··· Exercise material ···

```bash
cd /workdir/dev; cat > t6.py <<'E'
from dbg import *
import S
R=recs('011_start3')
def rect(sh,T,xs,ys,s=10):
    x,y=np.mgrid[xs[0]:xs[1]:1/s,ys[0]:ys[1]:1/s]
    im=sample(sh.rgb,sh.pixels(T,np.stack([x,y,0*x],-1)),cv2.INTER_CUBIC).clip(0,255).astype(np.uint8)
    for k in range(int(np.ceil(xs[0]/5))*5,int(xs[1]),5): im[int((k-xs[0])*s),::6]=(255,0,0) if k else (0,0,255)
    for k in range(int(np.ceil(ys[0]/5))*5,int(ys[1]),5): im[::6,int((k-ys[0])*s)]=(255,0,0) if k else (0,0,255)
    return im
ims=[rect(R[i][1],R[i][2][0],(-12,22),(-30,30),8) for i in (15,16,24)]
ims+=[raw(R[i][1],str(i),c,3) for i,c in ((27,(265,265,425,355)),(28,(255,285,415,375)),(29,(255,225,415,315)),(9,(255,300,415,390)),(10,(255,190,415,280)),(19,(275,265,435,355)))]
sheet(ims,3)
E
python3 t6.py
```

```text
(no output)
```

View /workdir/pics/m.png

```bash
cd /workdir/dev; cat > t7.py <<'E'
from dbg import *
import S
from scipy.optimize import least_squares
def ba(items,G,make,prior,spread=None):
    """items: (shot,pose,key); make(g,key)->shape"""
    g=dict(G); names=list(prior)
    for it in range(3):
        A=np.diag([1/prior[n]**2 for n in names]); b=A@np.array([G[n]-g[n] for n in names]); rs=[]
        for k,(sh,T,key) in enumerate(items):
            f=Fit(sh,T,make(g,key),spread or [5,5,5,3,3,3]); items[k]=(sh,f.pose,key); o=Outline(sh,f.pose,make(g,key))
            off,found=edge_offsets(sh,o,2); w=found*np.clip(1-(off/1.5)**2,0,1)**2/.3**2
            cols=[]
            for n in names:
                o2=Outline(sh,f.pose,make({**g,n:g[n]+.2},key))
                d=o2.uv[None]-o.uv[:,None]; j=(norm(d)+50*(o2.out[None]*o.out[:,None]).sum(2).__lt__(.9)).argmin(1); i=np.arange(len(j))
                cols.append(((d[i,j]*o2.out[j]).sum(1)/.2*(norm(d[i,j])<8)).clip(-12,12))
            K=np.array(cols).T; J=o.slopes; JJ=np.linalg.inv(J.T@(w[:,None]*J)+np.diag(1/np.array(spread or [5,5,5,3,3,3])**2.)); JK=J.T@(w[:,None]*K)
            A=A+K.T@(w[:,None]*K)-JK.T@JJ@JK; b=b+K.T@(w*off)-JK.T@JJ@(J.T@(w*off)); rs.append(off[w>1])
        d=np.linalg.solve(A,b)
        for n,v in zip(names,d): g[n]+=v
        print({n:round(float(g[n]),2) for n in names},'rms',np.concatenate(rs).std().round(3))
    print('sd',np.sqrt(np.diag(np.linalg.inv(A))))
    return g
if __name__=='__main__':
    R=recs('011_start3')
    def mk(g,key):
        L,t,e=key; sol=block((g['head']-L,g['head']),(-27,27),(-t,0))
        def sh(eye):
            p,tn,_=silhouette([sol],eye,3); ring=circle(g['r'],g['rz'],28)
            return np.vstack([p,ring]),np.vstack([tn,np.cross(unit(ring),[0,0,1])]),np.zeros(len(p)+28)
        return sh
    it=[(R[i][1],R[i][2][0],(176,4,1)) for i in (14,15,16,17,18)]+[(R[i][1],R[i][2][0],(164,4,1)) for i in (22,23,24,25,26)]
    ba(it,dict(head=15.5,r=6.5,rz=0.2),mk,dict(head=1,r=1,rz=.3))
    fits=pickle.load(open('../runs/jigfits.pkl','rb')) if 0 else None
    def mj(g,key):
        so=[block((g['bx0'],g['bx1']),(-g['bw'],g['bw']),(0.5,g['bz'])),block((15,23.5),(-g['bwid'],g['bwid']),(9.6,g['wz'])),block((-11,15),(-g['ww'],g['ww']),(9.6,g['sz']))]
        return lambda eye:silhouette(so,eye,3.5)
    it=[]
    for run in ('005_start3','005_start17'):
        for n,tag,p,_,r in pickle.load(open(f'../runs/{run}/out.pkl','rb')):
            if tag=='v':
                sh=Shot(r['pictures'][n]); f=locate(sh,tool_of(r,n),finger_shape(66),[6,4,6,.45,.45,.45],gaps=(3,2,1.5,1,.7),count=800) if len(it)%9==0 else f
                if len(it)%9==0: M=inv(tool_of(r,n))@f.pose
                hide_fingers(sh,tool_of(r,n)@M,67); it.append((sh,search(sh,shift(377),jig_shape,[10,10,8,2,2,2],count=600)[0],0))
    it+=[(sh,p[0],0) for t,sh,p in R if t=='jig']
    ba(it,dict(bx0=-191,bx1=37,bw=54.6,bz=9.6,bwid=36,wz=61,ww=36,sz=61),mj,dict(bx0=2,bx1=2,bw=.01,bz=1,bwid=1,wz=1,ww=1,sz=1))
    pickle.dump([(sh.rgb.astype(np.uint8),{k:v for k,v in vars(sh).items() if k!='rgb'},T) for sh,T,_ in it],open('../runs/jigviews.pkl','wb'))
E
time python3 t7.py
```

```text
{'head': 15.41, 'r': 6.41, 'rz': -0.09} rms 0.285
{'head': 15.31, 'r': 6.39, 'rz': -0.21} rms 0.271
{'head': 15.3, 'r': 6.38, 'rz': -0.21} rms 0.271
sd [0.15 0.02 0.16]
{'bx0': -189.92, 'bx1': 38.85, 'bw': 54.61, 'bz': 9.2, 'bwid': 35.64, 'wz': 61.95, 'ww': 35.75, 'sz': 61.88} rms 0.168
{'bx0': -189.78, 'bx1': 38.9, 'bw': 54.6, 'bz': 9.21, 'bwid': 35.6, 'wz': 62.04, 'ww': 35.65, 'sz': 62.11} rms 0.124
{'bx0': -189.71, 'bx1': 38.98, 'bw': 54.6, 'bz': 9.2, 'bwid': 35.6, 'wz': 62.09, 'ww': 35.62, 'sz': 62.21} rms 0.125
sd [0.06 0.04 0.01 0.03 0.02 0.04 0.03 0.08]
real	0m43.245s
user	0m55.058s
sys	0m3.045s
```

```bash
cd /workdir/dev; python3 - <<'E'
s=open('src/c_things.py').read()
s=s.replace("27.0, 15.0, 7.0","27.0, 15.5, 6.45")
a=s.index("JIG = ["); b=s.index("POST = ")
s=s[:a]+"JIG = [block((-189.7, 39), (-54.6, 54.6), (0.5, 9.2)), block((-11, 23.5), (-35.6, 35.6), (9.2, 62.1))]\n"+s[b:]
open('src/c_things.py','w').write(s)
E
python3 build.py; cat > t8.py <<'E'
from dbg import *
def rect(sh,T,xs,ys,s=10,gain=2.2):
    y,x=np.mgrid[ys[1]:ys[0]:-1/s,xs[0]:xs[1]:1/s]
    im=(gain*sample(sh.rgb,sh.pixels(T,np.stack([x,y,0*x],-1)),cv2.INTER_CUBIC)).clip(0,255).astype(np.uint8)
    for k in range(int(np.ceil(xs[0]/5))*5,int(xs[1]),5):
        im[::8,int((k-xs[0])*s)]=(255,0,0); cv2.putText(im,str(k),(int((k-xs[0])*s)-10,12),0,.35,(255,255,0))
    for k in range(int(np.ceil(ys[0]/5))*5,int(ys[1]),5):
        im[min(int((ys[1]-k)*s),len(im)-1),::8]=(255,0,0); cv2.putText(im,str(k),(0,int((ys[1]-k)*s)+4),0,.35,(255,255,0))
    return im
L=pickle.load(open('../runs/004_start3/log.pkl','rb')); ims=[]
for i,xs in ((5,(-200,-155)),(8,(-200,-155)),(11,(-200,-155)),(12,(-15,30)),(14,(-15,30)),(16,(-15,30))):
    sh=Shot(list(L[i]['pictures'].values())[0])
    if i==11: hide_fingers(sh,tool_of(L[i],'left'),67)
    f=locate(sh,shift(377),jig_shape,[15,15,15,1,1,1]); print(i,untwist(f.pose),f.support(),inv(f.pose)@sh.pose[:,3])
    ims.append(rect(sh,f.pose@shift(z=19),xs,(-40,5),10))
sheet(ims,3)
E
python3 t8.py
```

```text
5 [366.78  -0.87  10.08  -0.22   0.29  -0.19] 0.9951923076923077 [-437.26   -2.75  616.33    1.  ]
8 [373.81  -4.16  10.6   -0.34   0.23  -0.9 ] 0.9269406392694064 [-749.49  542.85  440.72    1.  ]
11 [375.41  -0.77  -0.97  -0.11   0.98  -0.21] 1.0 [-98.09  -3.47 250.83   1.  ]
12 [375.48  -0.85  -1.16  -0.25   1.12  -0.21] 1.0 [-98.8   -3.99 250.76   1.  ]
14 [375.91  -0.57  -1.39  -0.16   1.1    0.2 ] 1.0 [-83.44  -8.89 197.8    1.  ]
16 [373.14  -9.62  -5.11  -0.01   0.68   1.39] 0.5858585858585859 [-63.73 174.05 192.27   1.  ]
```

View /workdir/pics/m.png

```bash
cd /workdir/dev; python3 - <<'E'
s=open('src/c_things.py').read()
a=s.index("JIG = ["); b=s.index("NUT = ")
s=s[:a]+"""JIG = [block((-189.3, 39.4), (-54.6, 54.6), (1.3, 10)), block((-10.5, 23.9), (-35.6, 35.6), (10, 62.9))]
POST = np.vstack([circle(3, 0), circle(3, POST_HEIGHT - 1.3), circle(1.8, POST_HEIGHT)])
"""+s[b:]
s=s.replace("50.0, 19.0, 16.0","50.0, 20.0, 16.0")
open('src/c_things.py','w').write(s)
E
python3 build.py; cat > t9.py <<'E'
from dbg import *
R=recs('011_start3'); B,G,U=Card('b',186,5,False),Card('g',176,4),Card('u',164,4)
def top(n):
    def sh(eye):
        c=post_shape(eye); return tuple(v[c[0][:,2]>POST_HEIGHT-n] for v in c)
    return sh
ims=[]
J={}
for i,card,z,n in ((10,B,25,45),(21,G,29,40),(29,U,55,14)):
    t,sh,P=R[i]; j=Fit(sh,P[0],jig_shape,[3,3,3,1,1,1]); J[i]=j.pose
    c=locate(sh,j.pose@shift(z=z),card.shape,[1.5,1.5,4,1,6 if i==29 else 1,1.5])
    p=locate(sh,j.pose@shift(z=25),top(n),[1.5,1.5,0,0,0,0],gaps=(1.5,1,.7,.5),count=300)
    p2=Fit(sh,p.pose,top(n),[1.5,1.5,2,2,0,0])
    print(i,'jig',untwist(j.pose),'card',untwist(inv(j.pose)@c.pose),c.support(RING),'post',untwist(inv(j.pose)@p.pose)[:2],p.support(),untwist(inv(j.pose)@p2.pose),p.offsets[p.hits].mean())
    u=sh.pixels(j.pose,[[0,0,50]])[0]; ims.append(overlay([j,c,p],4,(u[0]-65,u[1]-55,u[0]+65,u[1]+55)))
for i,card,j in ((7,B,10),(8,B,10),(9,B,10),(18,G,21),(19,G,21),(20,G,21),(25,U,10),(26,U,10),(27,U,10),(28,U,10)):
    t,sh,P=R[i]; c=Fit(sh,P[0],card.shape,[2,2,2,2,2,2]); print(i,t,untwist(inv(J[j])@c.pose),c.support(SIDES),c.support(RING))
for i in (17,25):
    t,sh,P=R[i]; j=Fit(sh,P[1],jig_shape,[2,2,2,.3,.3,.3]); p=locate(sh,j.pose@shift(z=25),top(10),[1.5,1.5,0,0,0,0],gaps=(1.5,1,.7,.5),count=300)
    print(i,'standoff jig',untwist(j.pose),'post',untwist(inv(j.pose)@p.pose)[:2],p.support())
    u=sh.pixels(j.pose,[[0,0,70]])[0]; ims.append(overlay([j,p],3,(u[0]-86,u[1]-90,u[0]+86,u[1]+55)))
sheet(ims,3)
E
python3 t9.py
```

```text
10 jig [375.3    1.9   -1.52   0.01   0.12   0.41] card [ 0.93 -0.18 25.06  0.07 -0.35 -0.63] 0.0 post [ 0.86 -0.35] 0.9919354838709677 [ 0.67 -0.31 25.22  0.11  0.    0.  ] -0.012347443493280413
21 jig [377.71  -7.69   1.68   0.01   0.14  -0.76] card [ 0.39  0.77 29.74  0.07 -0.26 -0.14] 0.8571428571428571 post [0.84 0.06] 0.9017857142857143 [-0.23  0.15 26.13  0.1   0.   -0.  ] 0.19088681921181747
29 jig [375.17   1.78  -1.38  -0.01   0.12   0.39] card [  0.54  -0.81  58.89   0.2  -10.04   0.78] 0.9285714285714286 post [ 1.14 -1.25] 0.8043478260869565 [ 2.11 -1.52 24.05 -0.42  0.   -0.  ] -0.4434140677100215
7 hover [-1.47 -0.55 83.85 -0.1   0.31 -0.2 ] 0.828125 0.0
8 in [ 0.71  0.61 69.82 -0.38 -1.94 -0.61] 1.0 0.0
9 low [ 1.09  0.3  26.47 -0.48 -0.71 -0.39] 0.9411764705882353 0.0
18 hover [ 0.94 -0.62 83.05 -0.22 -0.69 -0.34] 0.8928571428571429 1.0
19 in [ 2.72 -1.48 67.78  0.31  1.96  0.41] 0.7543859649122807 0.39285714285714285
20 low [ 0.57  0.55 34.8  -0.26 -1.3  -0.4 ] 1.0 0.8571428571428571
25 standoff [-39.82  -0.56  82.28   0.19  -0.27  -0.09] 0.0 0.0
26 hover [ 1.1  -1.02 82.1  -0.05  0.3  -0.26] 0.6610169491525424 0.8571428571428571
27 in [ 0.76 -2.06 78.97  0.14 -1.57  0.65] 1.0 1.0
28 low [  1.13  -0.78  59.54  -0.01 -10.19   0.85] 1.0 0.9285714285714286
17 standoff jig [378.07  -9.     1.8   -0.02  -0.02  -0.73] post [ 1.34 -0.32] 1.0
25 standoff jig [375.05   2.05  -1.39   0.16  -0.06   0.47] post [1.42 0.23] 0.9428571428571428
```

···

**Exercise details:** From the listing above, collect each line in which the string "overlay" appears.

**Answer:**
    u=sh.pixels(j.pose,[[0,0,50]])[0]; ims.append(overlay([j,c,p],4,(u[0]-65,u[1]-55,u[0]+65,u[1]+55)))
    u=sh.pixels(j.pose,[[0,0,70]])[0]; ims.append(overlay([j,p],3,(u[0]-86,u[1]-90,u[0]+86,u[1]+55)))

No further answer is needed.